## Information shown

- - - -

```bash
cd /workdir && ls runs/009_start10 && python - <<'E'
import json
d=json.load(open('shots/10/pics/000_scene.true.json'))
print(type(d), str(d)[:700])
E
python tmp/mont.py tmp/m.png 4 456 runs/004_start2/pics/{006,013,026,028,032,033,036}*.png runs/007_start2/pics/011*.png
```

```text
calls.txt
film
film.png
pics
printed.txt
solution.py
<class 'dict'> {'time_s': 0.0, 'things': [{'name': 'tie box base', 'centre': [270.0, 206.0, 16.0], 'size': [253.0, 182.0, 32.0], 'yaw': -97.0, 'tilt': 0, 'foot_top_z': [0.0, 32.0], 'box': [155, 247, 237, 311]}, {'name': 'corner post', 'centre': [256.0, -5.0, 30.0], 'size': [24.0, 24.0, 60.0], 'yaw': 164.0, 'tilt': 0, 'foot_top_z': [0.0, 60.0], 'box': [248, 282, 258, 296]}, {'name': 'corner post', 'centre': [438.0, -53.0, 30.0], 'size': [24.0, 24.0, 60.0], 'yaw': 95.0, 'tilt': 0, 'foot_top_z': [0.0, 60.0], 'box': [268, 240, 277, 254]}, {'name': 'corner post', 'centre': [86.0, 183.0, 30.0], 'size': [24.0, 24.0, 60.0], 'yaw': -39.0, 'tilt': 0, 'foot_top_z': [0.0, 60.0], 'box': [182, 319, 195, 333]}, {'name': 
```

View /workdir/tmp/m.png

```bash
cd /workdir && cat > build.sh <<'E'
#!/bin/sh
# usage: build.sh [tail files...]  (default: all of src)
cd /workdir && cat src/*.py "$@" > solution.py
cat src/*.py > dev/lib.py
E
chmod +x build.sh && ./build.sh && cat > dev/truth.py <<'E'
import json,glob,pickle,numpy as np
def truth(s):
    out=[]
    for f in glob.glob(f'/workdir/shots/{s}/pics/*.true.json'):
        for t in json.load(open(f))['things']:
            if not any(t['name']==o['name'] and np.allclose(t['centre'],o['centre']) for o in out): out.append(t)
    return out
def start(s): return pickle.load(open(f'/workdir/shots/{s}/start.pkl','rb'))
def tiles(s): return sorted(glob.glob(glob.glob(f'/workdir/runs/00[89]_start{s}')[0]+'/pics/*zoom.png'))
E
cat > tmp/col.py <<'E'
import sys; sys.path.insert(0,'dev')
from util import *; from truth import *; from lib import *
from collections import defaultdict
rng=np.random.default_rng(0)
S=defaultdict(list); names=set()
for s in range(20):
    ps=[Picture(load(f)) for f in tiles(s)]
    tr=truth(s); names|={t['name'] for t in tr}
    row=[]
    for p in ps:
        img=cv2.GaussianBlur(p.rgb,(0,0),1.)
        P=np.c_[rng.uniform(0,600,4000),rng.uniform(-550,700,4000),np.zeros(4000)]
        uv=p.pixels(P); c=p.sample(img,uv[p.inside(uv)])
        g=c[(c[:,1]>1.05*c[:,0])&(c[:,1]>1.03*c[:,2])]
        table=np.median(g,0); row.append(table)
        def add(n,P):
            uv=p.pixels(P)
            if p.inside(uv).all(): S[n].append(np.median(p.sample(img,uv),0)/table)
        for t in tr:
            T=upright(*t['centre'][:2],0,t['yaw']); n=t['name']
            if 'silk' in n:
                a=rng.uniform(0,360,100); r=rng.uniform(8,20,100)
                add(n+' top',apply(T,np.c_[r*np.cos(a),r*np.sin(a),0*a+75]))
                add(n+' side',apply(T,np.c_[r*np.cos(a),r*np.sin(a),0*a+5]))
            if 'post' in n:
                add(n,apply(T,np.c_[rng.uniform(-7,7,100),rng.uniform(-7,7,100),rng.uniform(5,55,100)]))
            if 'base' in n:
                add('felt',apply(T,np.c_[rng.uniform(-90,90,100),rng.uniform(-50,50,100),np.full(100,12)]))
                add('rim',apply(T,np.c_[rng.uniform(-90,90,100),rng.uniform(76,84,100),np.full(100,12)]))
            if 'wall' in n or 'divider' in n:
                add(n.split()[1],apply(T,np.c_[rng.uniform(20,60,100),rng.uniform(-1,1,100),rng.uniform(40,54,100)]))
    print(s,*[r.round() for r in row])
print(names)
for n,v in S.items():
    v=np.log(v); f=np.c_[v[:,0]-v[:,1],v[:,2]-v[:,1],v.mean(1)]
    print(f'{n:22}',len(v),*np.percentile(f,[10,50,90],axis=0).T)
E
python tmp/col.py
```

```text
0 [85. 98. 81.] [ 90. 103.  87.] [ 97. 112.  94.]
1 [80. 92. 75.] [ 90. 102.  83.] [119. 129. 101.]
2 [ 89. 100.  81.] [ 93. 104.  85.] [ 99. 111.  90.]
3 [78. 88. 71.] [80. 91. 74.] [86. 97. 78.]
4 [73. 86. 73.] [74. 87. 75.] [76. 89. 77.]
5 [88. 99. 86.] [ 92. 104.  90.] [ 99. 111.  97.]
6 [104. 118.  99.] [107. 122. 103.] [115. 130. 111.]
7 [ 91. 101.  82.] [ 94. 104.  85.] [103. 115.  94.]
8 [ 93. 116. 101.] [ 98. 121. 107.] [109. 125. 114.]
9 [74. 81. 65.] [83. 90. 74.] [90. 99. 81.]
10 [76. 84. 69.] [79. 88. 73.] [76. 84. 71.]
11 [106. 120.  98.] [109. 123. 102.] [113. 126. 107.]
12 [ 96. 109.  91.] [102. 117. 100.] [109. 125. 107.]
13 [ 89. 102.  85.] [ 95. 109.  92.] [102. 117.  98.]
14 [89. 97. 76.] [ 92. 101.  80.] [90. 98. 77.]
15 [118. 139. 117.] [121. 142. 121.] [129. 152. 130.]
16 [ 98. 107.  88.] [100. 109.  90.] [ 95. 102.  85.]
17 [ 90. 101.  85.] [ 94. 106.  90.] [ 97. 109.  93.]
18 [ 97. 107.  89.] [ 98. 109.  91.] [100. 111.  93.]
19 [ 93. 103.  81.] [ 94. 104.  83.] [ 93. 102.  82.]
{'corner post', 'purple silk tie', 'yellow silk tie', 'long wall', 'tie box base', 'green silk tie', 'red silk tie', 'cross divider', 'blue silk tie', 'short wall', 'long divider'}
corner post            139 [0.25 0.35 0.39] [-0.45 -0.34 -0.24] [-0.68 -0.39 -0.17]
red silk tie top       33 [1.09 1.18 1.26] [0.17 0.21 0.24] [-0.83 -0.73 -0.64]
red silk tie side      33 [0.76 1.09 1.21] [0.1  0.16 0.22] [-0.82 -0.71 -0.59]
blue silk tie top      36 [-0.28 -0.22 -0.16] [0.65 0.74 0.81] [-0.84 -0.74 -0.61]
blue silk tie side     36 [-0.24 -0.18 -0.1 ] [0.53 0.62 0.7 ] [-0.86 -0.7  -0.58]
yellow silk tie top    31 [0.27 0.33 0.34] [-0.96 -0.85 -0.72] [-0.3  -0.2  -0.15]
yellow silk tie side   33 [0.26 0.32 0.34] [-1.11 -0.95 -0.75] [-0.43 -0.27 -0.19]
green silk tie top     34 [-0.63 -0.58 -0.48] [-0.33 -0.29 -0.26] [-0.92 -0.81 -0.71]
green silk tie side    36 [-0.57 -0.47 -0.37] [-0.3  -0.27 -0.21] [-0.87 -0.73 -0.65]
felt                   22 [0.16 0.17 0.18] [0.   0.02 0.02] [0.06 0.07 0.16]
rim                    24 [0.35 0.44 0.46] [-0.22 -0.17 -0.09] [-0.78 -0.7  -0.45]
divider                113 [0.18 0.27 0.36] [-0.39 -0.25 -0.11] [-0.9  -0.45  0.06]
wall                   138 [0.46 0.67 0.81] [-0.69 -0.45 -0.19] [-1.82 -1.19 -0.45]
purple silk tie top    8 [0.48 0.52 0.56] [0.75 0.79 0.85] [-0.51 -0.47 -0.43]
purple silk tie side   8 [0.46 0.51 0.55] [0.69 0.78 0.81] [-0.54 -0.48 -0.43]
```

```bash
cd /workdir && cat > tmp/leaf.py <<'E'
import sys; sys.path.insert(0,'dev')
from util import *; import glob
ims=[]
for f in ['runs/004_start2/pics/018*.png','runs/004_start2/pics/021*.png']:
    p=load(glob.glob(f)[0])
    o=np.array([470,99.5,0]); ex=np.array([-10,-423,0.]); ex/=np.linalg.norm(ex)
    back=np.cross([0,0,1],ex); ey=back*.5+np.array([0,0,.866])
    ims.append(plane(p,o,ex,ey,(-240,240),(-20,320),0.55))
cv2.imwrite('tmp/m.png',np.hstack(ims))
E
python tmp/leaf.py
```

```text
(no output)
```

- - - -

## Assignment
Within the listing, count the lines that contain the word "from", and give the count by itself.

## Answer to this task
3